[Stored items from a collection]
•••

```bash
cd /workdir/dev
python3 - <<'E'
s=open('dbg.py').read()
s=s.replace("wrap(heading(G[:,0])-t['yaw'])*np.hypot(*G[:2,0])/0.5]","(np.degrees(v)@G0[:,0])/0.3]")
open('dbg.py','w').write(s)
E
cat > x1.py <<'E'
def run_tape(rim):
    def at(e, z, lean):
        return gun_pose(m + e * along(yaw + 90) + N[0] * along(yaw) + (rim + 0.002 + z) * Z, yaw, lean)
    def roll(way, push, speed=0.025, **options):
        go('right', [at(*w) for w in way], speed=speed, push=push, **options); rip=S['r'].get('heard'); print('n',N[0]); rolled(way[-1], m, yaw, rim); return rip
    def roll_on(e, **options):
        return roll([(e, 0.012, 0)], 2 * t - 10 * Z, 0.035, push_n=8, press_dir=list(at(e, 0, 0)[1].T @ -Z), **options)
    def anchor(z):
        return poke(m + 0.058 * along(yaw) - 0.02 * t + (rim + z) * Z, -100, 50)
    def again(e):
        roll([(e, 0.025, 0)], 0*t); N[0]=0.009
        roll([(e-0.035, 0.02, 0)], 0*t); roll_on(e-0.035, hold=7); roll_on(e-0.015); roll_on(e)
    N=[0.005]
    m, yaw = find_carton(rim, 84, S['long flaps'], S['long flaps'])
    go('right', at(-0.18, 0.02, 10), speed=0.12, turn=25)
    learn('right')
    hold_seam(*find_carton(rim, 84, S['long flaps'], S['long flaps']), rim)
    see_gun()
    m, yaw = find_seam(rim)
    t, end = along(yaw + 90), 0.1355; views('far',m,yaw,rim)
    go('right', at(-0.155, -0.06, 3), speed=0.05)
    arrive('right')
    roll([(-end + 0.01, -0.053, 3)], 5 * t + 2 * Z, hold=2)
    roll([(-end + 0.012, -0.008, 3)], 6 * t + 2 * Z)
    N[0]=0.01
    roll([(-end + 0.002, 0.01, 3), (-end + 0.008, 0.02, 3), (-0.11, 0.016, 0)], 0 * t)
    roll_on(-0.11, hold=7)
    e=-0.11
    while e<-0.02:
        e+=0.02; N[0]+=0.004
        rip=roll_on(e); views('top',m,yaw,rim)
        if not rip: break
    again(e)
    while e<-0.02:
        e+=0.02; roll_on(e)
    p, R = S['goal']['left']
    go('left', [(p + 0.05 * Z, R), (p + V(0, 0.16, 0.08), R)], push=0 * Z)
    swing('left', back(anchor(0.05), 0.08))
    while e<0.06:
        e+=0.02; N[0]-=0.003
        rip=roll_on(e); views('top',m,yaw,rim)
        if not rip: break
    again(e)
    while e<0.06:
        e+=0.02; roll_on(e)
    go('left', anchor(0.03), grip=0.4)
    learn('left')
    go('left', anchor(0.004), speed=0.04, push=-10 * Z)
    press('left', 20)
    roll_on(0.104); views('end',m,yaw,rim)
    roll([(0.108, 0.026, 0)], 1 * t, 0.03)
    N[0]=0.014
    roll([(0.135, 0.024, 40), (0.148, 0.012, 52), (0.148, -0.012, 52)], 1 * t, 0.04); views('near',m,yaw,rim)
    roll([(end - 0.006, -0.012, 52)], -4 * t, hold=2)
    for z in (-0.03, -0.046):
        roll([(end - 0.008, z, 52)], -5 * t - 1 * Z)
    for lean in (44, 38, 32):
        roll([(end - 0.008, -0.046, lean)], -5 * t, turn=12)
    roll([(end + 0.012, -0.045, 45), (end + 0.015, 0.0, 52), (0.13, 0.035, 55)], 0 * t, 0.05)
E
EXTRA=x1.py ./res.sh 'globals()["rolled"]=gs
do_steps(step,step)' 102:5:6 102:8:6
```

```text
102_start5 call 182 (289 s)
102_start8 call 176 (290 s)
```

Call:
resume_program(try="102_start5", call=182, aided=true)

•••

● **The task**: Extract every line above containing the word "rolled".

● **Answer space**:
        go('right', [at(*w) for w in way], speed=speed, push=push, **options); rip=S['r'].get('heard'); print('n',N[0]); rolled(way[-1], m, yaw, rim); return rip
EXTRA=x1.py ./res.sh 'globals()["rolled"]=gs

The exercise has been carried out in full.